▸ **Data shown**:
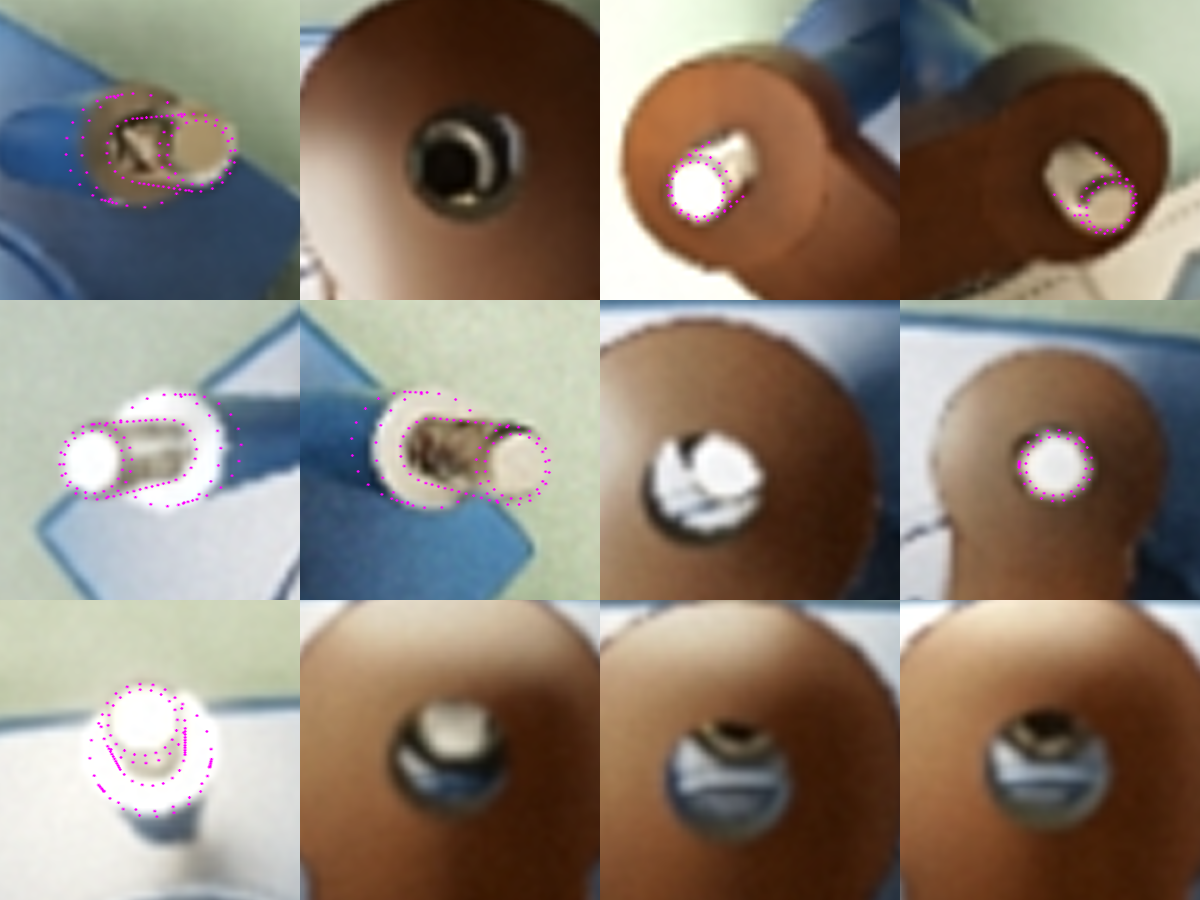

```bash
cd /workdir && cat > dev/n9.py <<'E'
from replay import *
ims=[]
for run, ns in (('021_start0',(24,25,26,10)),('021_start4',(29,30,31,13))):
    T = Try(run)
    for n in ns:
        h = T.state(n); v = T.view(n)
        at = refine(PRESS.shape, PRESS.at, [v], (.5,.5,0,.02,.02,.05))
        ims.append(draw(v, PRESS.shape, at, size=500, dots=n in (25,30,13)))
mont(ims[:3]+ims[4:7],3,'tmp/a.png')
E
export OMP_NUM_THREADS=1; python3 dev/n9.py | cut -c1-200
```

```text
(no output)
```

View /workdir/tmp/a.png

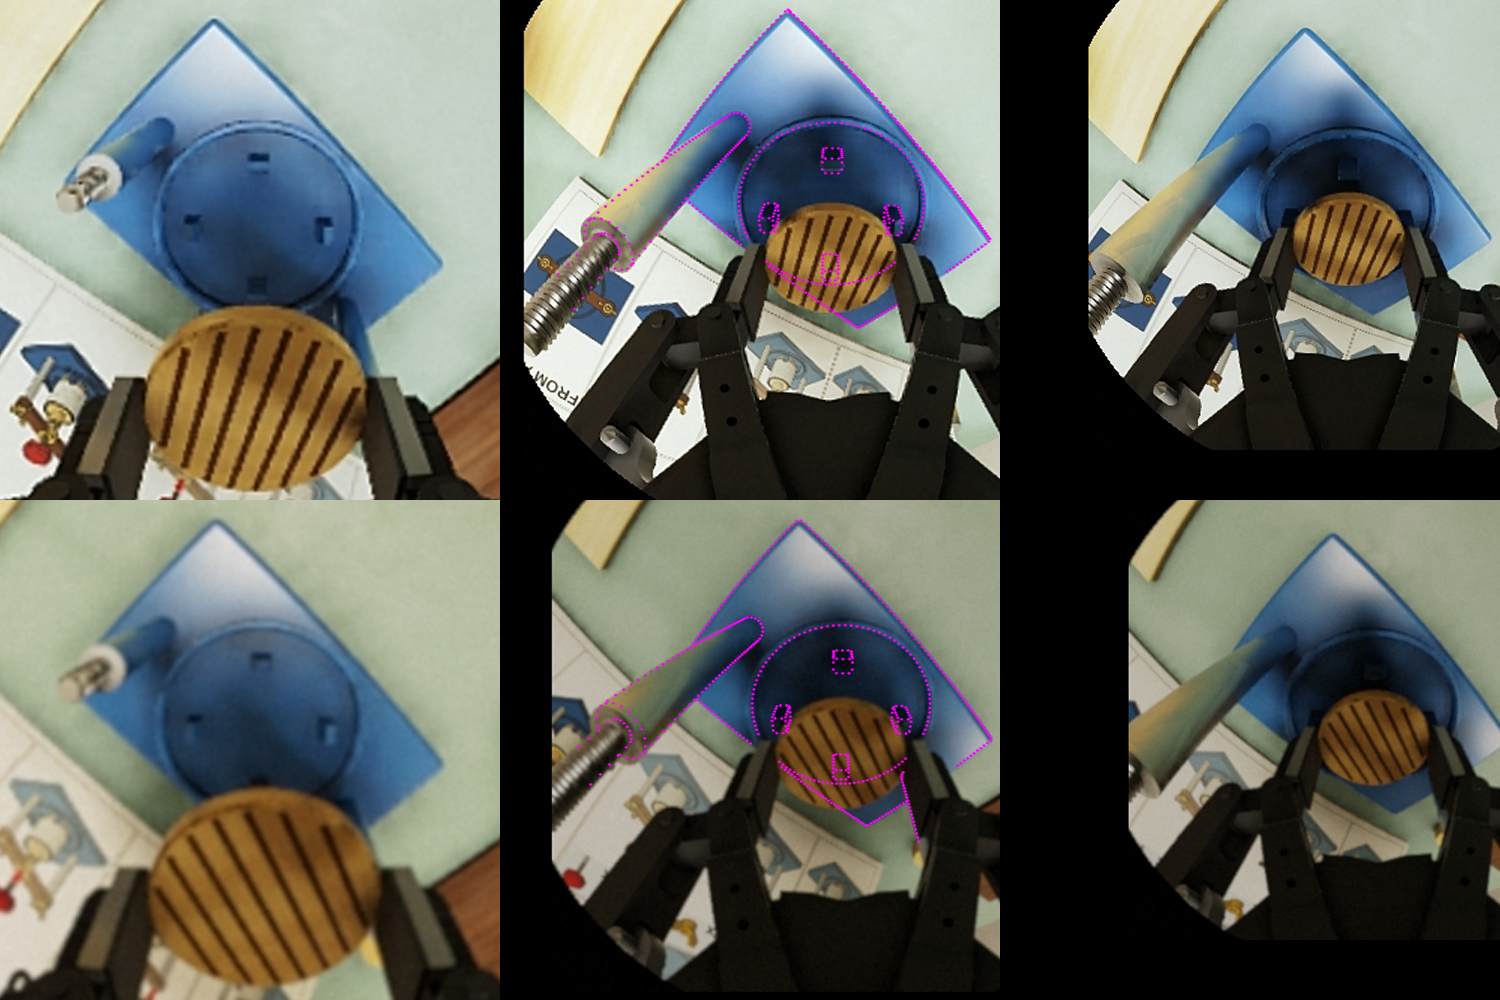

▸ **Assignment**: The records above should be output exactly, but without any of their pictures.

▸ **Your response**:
```bash
cd /workdir && cat > dev/n9.py <<'E'
from replay import *
ims=[]
for run, ns in (('021_start0',(24,25,26,10)),('021_start4',(29,30,31,13))):
    T = Try(run)
    for n in ns:
        h = T.state(n); v = T.view(n)
        at = refine(PRESS.shape, PRESS.at, [v], (.5,.5,0,.02,.02,.05))
        ims.append(draw(v, PRESS.shape, at, size=500, dots=n in (25,30,13)))
mont(ims[:3]+ims[4:7],3,'tmp/a.png')
E
export OMP_NUM_THREADS=1; python3 dev/n9.py | cut -c1-200
```

```text
(no output)
```

View /workdir/tmp/a.png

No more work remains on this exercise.